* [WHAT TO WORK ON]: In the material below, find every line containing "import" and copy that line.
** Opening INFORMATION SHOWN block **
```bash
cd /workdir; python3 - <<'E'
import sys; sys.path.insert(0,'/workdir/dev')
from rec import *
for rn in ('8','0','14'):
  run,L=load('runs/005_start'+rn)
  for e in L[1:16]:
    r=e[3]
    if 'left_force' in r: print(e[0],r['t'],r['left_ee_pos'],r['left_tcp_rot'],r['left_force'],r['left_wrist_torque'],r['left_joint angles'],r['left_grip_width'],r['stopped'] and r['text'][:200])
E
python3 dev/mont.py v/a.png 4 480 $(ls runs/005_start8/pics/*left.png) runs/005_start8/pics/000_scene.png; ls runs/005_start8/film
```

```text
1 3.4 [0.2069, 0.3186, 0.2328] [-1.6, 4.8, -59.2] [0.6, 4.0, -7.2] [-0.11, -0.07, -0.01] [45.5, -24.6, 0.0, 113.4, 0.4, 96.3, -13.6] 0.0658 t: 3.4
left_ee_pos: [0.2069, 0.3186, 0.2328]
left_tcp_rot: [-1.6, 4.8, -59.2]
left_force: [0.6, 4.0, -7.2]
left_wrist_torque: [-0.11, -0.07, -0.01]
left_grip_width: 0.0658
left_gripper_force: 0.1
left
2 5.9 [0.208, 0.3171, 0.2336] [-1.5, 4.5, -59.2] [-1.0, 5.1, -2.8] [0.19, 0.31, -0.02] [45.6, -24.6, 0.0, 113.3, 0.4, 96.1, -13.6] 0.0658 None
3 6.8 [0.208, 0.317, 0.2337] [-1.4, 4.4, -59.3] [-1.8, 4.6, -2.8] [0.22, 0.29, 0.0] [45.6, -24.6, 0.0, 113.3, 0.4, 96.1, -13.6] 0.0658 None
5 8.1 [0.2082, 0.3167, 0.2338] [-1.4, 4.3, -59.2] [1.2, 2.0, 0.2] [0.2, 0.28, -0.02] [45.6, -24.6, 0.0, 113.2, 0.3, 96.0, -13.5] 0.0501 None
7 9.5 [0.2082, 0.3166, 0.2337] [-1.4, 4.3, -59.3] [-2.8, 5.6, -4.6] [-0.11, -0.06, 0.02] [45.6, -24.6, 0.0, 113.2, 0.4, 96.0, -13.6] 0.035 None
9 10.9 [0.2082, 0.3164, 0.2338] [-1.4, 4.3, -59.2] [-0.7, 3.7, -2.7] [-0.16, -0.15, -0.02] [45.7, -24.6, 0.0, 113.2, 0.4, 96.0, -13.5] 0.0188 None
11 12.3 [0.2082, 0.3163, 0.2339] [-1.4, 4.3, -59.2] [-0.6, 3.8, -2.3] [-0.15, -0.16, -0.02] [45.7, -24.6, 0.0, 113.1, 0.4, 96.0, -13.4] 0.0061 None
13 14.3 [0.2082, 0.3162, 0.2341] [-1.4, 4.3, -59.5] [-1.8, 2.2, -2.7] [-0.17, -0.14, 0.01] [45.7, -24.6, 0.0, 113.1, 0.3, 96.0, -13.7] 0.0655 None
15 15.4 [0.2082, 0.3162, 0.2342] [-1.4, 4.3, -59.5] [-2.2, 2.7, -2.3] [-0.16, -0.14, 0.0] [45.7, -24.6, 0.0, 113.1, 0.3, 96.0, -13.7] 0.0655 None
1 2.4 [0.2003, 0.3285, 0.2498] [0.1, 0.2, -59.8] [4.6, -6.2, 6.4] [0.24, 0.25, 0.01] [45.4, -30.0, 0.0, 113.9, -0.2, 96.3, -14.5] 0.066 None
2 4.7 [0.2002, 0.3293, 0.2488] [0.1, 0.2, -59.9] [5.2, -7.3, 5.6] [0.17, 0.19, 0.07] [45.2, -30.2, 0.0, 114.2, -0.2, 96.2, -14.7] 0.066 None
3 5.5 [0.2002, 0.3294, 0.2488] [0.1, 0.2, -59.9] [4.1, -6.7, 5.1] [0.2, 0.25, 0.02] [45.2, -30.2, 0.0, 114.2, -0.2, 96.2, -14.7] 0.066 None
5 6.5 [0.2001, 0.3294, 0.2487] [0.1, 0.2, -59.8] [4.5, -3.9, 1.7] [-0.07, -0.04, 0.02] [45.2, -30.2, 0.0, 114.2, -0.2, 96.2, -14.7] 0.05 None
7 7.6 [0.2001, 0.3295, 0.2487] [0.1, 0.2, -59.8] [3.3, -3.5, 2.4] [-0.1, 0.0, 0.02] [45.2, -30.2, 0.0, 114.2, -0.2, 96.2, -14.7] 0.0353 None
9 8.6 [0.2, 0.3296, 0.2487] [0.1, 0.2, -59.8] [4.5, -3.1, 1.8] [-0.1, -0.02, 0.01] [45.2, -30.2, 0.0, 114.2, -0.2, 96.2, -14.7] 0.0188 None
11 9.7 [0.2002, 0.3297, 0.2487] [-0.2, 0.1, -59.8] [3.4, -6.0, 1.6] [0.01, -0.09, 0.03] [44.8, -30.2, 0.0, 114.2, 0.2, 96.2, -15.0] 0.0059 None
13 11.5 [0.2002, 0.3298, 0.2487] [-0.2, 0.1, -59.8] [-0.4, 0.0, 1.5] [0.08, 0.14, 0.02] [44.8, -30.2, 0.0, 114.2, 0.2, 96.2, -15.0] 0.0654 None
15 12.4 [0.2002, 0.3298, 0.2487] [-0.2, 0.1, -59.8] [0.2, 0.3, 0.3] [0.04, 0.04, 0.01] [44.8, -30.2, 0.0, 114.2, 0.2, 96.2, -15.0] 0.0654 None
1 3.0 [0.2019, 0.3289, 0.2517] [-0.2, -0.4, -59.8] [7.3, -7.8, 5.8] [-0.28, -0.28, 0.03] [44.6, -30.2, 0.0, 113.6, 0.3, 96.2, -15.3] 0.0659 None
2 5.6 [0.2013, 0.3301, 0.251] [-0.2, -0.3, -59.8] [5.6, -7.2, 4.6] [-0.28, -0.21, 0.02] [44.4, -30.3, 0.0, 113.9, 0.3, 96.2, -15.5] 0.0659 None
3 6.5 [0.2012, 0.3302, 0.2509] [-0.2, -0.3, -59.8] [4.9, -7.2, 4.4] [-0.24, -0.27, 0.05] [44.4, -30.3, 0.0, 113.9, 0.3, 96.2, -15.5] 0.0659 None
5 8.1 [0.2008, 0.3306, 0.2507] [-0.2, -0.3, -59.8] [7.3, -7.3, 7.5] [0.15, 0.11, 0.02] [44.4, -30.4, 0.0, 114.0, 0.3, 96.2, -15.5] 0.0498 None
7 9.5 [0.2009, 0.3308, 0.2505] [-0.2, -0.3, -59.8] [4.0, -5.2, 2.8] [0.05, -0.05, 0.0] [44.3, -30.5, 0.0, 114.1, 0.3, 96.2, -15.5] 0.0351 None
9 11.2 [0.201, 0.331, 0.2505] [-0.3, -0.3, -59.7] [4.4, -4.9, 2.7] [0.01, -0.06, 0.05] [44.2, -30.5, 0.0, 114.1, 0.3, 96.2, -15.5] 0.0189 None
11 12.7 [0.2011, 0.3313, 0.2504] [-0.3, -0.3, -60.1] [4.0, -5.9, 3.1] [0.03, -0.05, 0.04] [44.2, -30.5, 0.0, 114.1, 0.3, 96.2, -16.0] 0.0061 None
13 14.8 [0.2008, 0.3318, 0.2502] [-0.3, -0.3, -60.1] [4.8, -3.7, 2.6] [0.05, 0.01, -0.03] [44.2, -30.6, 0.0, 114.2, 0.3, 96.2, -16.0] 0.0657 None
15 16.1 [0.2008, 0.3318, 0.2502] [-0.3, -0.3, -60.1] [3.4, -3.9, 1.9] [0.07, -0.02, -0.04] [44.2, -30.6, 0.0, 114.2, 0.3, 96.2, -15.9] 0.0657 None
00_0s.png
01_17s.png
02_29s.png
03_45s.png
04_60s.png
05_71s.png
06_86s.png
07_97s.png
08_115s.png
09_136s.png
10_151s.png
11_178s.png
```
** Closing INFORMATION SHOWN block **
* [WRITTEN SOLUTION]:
import sys; sys.path.insert(0,'/workdir/dev')
from rec import *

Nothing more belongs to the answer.